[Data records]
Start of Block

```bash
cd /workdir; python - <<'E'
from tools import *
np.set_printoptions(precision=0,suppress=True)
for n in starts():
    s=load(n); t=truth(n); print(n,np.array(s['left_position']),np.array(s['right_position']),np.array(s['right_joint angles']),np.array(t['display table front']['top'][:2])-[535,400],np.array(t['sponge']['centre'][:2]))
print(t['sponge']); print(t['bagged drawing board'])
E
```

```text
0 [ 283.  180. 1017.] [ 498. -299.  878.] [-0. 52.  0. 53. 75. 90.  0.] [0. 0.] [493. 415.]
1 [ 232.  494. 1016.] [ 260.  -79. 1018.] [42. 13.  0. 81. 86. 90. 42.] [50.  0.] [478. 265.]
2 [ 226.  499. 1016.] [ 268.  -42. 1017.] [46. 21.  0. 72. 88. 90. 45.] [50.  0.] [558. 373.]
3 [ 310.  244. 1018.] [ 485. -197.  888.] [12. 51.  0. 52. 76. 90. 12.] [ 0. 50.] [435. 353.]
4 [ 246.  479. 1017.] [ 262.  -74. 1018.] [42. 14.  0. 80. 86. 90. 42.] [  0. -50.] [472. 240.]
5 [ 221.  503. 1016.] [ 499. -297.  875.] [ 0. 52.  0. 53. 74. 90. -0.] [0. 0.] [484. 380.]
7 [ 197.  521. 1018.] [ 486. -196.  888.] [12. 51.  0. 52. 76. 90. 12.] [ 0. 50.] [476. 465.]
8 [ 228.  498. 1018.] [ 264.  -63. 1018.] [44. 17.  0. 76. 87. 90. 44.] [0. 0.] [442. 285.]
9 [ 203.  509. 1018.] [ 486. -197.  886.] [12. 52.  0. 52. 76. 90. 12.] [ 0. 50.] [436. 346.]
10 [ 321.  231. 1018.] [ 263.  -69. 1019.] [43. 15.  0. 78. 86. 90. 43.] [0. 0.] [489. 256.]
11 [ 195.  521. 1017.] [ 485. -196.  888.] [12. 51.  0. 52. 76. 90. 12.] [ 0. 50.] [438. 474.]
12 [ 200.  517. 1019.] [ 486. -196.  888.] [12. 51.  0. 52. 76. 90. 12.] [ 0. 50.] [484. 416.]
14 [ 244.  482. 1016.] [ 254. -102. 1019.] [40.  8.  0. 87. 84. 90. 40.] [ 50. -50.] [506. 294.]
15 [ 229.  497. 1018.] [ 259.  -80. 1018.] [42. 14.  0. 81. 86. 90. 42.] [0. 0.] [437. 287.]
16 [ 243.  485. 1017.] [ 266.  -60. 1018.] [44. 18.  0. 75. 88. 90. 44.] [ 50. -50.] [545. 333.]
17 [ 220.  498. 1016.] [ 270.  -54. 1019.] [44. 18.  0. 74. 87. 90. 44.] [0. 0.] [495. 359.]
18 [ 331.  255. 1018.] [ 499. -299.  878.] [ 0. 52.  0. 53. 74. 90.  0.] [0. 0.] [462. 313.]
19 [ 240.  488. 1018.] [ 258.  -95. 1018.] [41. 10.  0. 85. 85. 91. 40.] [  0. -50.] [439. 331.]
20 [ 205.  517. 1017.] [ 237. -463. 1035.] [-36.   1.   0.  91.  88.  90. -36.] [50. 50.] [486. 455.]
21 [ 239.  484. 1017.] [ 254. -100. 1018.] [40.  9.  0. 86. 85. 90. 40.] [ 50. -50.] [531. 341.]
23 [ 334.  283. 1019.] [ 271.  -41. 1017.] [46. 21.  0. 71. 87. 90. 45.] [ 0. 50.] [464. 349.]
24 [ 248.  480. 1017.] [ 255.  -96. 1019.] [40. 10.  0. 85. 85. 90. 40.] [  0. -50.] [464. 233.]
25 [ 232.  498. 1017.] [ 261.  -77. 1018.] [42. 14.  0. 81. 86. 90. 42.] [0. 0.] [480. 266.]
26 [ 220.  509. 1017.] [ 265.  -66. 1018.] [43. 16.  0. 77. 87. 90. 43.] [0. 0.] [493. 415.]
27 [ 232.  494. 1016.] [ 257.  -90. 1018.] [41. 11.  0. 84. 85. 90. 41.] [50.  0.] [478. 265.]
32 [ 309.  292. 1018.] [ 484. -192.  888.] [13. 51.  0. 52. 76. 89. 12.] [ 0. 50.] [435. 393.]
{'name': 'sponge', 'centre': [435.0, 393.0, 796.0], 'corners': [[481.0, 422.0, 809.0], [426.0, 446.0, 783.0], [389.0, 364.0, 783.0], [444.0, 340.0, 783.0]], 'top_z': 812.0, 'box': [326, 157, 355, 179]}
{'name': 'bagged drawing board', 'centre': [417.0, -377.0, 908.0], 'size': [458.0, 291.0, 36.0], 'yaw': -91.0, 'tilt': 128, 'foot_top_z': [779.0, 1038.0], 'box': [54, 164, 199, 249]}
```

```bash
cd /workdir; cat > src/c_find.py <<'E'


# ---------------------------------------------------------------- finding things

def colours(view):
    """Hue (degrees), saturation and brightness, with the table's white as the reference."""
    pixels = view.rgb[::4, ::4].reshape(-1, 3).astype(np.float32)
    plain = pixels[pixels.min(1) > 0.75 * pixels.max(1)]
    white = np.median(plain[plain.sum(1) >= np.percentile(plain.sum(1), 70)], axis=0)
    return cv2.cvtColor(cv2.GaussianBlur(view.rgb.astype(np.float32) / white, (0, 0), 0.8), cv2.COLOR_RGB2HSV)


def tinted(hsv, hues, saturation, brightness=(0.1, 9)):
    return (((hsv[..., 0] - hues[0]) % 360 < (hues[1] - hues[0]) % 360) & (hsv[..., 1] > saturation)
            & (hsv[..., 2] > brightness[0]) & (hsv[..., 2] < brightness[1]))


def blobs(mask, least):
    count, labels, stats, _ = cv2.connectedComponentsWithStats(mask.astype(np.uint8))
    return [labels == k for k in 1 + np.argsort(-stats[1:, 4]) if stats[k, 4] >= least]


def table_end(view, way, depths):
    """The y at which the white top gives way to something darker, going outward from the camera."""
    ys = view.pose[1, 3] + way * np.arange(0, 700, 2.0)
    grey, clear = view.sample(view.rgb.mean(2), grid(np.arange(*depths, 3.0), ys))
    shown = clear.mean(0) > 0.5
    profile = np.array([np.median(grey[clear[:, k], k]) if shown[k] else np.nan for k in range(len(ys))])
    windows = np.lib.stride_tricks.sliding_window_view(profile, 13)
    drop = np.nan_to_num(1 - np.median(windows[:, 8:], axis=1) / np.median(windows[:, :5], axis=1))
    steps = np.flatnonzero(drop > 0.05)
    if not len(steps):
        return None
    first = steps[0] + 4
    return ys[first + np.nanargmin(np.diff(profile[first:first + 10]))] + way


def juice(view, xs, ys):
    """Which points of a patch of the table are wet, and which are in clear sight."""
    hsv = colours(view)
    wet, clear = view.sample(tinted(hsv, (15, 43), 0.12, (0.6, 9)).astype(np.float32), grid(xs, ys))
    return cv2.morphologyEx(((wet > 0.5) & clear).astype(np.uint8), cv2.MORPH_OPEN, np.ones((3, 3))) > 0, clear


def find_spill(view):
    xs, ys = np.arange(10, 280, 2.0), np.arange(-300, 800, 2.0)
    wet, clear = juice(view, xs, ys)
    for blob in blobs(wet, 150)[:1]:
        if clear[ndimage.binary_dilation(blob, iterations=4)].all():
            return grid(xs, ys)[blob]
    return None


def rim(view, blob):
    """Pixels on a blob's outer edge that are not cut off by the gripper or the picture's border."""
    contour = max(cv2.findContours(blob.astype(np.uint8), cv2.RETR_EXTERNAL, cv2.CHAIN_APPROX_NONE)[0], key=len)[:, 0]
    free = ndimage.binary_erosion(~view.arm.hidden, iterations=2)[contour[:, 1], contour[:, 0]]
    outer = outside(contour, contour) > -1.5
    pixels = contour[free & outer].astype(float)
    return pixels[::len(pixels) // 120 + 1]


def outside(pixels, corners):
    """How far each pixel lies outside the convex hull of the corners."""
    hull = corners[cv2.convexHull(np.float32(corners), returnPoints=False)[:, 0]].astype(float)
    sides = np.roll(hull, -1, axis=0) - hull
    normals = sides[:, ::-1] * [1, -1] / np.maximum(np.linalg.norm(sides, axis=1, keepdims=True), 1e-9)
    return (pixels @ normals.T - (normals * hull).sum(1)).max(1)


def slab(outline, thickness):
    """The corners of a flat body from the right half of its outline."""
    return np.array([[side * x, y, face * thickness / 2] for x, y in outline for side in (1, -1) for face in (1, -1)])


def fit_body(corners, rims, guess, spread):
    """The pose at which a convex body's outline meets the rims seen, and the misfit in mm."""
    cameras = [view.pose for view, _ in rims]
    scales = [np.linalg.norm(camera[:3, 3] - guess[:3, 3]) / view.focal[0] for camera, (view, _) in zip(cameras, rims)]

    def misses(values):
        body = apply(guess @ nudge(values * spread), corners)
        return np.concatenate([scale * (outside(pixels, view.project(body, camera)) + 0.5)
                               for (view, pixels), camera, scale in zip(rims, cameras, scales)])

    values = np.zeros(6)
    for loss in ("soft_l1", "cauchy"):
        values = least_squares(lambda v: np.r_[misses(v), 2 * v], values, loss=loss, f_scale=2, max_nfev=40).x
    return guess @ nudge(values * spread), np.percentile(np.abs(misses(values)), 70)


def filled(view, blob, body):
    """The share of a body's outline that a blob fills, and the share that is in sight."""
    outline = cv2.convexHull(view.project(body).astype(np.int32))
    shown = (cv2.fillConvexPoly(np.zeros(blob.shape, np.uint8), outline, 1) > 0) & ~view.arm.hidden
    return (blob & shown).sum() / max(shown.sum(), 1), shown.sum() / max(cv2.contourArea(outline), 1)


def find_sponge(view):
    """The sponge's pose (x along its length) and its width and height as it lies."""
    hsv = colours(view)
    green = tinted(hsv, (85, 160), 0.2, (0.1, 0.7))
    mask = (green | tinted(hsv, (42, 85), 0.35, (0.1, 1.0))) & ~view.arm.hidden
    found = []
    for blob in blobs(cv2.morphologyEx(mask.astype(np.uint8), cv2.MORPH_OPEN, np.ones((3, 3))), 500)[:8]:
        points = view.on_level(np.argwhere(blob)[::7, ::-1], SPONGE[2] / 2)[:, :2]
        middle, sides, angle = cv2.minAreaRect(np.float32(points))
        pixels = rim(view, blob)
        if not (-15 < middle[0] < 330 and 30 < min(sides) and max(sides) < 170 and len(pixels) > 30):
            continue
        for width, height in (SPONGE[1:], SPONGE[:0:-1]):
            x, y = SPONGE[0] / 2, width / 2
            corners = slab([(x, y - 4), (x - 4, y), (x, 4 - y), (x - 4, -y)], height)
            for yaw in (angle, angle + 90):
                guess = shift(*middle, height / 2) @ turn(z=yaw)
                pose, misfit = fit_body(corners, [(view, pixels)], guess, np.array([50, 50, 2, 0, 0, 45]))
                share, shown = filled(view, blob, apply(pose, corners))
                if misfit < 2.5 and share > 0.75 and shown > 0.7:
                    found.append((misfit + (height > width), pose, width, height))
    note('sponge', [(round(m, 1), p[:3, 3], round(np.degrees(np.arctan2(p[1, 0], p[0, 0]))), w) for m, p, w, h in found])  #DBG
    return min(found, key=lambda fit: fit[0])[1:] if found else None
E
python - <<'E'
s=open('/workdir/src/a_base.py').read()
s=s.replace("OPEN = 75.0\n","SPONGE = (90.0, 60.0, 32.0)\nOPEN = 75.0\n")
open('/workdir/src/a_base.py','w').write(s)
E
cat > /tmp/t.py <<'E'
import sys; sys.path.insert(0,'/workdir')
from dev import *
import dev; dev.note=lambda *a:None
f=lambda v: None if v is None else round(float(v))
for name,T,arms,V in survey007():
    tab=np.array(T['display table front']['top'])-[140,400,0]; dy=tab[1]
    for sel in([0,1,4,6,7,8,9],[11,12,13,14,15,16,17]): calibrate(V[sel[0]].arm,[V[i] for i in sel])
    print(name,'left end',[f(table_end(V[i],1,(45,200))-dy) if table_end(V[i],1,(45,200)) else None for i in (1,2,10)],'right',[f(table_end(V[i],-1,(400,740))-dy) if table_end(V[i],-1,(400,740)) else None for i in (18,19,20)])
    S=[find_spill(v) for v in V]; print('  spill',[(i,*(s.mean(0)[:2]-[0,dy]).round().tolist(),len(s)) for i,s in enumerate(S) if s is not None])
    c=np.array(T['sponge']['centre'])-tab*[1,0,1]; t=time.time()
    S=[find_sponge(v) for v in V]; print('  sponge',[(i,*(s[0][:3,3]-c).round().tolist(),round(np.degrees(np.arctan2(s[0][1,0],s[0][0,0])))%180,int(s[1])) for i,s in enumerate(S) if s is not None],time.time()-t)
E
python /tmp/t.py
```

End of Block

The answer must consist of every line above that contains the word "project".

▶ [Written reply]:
        return np.concatenate([scale * (outside(pixels, view.project(body, camera)) + 0.5)
    outline = cv2.convexHull(view.project(body).astype(np.int32))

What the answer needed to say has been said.